Herniated disc stretches are sometimes employed as part of an exercise program directed at treating the pain associated with disc herniations and degenerative disc disease. Stretching is a nice way to improve overall flexibility and range of motion, but is typically misdirected as a therapy modality for any symptomatic disc condition. Remember, all intervertebral pathologies exist deep inside the spinal anatomy and are not likely to be influenced from any amount of soft tissue stretching.
This article will investigate why stretches are recommended for patients so often and how these physical modalities are designed to help relieve painful disc expressions.

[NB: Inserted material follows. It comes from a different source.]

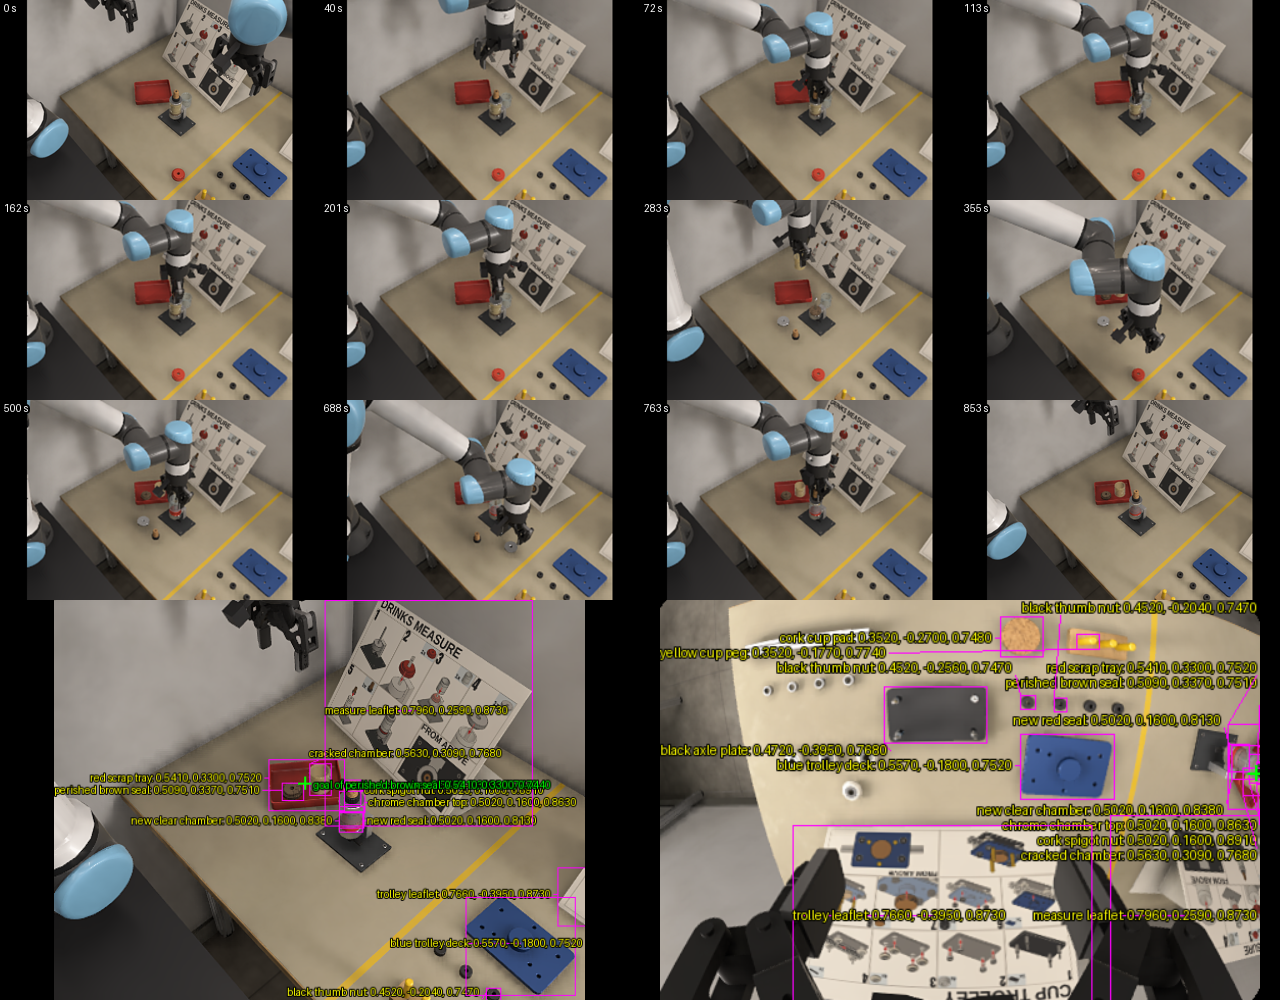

Most doctors and therapists, who recommend stretching as part of a herniated disc relief program, theorize that elongating the spine will somehow help to take pressure off the compressed disc. While this theory is not completely illogical, it rarely occurs to a large enough extent to make a significant difference in the symptoms experienced. Additionally, stretching does not normally do anything to encourage a bulging disc to shrink back into its normal place between the vertebral structures. This is because stretches might increase overall flexibility, but are unlikely to specifically target the individual intervertebral level which is compressed.
Calisthenics, yoga, tai chi and other forms of stretching are terrific fun, great exercise and a valuable part of a health maintenance program, but are simply not good choices for actively treating a herniated disc.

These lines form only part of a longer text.